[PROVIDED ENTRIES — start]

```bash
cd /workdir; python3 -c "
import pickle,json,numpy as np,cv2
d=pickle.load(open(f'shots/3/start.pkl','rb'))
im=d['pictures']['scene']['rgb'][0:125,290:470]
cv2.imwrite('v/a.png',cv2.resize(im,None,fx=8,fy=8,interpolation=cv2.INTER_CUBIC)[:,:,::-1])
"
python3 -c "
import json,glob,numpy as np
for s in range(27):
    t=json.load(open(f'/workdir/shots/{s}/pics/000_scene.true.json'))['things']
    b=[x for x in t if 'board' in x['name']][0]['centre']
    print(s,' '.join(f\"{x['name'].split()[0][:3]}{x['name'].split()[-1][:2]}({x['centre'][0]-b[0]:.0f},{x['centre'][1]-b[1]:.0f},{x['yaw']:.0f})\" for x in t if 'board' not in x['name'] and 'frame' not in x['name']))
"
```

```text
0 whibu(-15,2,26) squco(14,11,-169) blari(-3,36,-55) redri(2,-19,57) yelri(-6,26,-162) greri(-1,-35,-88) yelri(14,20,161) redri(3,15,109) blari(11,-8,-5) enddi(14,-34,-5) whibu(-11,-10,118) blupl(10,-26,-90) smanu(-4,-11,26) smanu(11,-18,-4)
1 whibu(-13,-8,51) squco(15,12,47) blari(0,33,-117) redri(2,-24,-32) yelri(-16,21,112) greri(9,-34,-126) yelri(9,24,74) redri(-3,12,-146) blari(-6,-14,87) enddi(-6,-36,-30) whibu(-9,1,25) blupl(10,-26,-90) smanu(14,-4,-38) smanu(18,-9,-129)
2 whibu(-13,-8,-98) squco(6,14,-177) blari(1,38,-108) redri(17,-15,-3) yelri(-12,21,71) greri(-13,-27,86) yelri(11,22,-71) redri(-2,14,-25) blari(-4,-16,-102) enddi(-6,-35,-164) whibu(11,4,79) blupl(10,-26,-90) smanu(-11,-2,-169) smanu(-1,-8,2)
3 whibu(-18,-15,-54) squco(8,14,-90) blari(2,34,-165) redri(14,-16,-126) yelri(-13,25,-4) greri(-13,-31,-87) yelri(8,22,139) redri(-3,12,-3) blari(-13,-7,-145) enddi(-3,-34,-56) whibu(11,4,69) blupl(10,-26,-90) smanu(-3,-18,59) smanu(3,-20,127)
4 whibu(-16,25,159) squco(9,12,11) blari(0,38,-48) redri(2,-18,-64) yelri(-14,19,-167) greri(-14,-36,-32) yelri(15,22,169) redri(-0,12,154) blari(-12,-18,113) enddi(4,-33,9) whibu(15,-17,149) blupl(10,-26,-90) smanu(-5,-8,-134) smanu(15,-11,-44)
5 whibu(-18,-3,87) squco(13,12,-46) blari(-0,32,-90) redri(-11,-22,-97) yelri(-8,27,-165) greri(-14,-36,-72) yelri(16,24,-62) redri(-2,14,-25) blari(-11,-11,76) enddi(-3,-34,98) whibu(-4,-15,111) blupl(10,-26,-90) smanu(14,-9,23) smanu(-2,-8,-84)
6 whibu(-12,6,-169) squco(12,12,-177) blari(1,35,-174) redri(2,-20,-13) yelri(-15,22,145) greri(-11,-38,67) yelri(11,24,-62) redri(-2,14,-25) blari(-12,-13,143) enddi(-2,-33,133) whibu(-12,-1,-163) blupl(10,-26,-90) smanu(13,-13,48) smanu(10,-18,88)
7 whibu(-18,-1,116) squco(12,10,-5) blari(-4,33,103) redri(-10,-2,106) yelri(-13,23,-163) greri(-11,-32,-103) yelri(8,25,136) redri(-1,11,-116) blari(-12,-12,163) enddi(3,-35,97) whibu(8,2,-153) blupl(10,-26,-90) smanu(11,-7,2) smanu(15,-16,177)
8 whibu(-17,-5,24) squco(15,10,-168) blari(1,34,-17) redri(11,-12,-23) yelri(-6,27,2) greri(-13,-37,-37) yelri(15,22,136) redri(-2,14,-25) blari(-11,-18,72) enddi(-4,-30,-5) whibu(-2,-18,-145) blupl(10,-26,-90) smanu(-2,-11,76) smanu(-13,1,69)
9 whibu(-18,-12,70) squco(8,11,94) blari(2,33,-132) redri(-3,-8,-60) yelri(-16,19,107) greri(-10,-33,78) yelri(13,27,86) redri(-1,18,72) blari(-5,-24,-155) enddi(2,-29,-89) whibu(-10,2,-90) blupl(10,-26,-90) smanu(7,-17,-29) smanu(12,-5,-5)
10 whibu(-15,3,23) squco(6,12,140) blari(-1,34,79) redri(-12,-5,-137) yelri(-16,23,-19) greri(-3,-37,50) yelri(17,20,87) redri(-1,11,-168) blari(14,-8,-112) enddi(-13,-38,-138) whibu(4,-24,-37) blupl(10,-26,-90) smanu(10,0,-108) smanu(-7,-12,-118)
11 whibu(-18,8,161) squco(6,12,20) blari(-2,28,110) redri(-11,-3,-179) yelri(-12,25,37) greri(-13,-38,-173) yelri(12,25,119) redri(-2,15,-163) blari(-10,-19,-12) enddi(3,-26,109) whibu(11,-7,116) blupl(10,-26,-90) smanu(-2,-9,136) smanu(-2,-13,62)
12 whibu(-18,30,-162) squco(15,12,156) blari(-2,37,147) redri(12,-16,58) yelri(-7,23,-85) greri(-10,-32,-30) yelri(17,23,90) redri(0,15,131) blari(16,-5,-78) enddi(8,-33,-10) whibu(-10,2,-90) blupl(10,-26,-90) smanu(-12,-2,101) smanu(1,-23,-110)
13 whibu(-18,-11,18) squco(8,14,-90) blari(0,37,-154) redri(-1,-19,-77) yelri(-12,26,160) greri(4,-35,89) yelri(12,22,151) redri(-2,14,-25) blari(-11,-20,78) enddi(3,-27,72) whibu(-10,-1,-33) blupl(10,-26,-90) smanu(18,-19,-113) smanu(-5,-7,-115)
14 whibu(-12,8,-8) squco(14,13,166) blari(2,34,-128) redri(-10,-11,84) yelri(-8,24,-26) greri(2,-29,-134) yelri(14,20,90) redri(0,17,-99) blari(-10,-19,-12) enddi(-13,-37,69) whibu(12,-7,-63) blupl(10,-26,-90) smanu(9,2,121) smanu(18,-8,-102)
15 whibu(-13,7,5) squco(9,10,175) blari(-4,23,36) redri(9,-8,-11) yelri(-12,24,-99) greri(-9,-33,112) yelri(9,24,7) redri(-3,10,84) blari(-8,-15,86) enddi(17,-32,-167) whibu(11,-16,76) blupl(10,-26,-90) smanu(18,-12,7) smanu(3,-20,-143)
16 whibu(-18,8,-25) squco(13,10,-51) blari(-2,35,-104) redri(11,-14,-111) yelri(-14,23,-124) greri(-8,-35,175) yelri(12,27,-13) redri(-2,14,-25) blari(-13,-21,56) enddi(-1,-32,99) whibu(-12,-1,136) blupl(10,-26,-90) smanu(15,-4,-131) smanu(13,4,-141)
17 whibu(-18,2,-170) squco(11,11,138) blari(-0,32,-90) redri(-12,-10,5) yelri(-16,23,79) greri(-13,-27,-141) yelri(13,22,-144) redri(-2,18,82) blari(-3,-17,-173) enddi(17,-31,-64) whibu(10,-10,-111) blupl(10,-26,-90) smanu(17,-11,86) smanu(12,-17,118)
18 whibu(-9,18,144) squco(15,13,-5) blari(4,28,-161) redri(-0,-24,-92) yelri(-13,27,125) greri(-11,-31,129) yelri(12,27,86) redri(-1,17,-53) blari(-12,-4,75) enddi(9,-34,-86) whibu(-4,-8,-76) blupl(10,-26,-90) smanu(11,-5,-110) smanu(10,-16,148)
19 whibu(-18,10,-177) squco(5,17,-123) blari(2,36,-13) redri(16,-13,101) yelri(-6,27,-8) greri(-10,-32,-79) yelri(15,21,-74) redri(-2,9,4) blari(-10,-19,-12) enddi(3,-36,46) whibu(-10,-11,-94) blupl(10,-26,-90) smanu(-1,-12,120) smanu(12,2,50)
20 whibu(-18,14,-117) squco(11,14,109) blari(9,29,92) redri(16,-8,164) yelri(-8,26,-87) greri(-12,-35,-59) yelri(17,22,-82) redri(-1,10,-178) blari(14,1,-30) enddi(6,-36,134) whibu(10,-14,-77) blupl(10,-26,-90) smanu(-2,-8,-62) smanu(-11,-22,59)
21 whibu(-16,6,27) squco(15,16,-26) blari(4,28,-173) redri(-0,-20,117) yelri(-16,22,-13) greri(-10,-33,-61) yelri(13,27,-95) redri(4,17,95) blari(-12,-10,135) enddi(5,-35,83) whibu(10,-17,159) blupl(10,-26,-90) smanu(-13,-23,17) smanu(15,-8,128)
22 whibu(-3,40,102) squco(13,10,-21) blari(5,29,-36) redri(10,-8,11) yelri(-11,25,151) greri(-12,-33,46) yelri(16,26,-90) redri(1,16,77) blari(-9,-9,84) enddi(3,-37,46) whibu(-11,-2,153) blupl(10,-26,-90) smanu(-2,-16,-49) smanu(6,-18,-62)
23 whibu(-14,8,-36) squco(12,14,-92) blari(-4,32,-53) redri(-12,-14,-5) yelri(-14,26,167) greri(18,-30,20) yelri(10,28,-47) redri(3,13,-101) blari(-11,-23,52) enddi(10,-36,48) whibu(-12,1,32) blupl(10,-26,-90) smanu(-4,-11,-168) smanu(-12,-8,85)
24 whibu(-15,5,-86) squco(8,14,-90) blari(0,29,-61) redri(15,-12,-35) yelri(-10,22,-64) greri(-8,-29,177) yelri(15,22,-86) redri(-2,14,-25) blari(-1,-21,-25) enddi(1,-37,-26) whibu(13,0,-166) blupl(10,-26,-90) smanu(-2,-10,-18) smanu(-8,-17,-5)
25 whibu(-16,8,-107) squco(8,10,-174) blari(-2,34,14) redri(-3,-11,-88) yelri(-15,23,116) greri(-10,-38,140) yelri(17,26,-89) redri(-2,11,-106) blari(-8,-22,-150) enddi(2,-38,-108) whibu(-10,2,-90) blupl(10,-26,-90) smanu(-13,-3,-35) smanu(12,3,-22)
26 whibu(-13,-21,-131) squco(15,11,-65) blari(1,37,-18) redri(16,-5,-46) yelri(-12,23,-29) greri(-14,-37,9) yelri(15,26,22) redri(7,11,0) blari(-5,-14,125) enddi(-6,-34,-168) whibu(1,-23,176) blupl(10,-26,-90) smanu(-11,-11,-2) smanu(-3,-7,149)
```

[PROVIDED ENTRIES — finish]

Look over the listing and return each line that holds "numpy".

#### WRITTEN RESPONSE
import pickle,json,numpy as np,cv2
import json,glob,numpy as np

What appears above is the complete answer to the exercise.